Des médecins de l’université de Californie du Sud ont également constaté que chez des opérés d’un cancer le taux de réapparition de la maladie était beaucoup plus élevé chez les transfusés. Les conclusions du suivi que ces médecins ont effectué sur cent patients étaient présentées dans le numéro de mars 1989 de la revue Annals of Otology, Rhinology & Laryngology: “Le taux de récurrence des cancers du larynx s’est élevé à 14 % chez ceux qui n’avaient pas reçu de sang et à 65 % chez ceux qui en avaient reçu. En ce qui concerne le cancer de la cavité buccale, du pharynx, du nez ou des sinus, le taux de récurrence était de 31 % chez les non-transfusés contre 71 % chez les transfusés.”

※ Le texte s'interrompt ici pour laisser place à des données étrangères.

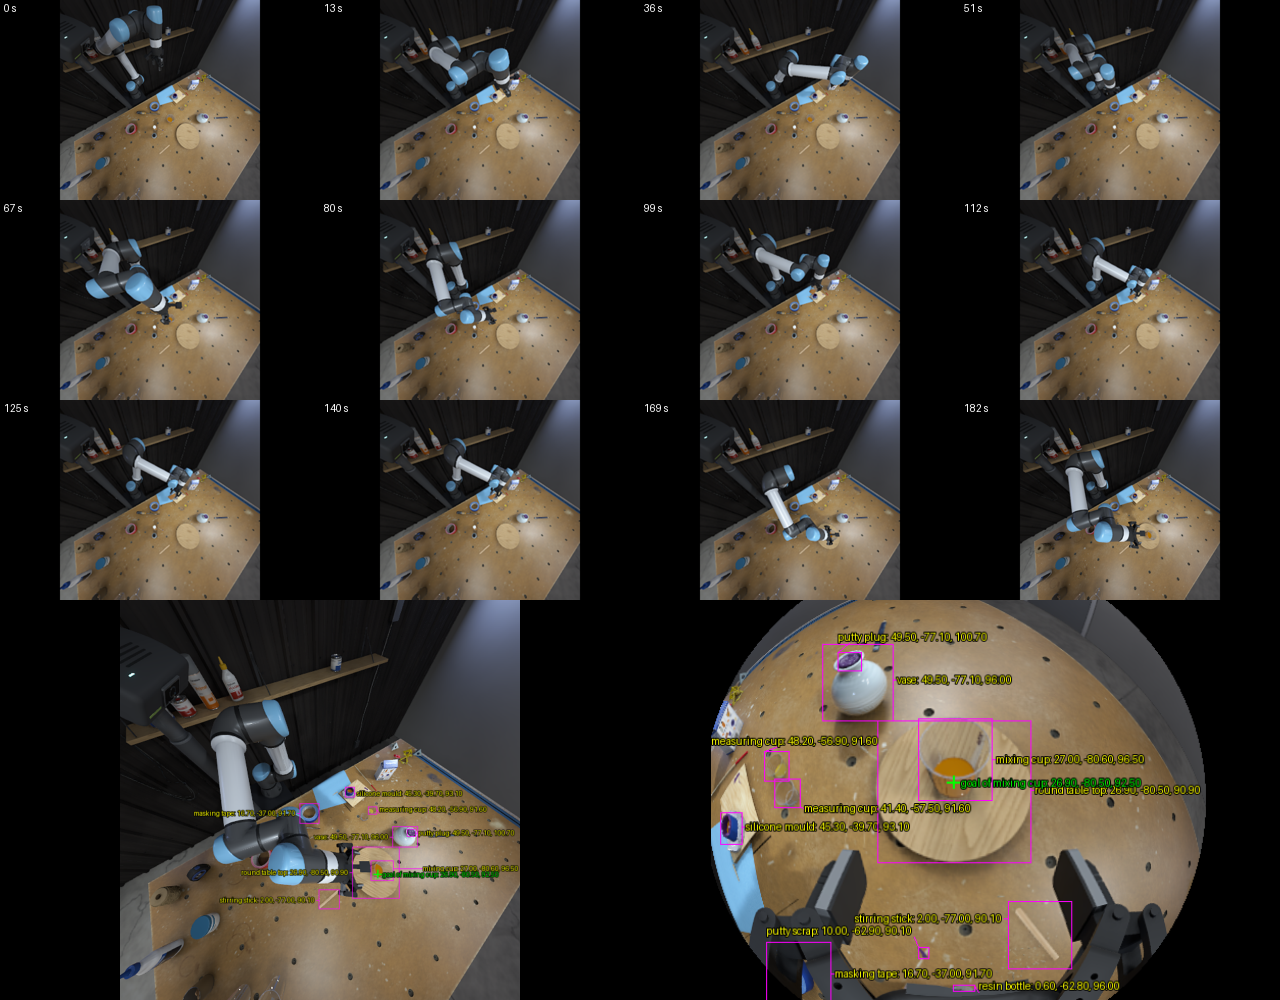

Dans un article intitulé “Les transfusions sanguines et la chirurgie carcinologique”, le docteur John Spratt déclare: “Le chirurgien cancérologue devra peut-être se passer de sang.” — The American Journal of Surgery, septembre 1986.
[Illustration, page 10]
On peut discuter la valeur thérapeutique du sang, mais pas le fait qu’il peut causer la mort.